Huge plumes of thick smoke blackened the Baghdad sky as police, ambulances and fire engines rushed to the hotel that is used by the Iraqi police and their foreign instructors.

Hospital officials said two policemen were killed and dozens of others taken to hospital for treatment.

In a separate attack in Baghdad, a roadside bomb killed a US soldier on Wednesday and wounded another, the military said. Since the invasion in March 2003, at least 1505 US soldiers have died in Iraq, 1150 of them killed in action.

In Qaim, 500km west of Baghdad, the bodies of 26 people, including one woman, were found. A doctor said the victims, in civilian clothes, had been shot two days ago.

Fifteen bodies - some shot, others beheaded - were found just south of Baghdad in the Sunni-dominated area now known as the "triangle of death", Iraqi army sources said.

In the southern city of Basra, a roadside bomb killed one policeman, police said.

Insurgents have vowed to push their campaign until US forces and their allies have left.

An Iraqi militant group, Islamic Army in Iraq, posted an Internet video showing two Sudanese hostages urging other drivers in Iraq not to work with occupation forces.

The group said the men, identified as "the criminals" Mohammed Haroun Hamad and Maher Ataya, would be brought before an Islamic committee to decide their fate. They were employed by a Turkish firm as drivers at an airbase north of Baghdad.

"This work is an abandonment of Islam. I advise others to leave any work with the occupying infidel because the hand of justice will reach them wherever they are," the hostages said, reading from a statement.

The insurgents have tried to tap into the frustration many Iraqis feel over what they say is harassment by US soldiers.

Controversy over US tactics in Iraq has been stoked by the fatal shooting of an Italian secret agent during a hostage rescue, and the accidental killing of a Bulgarian soldier.

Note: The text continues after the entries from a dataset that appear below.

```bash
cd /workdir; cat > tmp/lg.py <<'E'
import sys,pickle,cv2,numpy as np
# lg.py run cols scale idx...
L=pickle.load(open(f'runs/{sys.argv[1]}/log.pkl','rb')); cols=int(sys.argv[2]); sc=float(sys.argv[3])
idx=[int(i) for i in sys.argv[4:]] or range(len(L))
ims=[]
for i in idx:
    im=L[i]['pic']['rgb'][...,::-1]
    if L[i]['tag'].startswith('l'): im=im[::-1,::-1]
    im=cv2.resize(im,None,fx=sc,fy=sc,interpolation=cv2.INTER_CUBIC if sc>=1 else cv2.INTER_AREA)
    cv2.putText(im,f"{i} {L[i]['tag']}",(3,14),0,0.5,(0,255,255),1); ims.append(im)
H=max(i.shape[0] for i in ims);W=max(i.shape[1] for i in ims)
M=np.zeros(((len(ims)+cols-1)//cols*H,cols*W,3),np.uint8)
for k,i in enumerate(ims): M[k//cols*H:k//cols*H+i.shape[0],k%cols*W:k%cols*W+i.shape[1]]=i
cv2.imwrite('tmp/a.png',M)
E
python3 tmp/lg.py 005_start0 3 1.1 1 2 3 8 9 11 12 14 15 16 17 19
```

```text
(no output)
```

Italy said on Wednesday US president George W Bush, in a letter to president Carlo Azeglio Ciampi, had promised Rome a "fast and thorough" joint investigation into the killing by US troops of the agent who was rescuing a hostage.

The Italian government has rejected an initial US account of how its soldiers fired on agent Nicola Calipari's vehicle as it approached Baghdad's airport on Friday, killing him and wounding newly freed hostage Giuliana Sgrena.

The US military said it had not been informed that Calipari was heading to the airport and his car ignored signals to slow down as it sped towards a checkpoint.

Bulgaria, a US ally which has 430 troops in Iraq, has also accused US troops of accidentally killing a Bulgarian soldier and demanded a full investigation. Bulgaria's army chief of staff, Nikola Kolev, said on Wednesday a lack of communications between Bulgarian and US troops was to blame.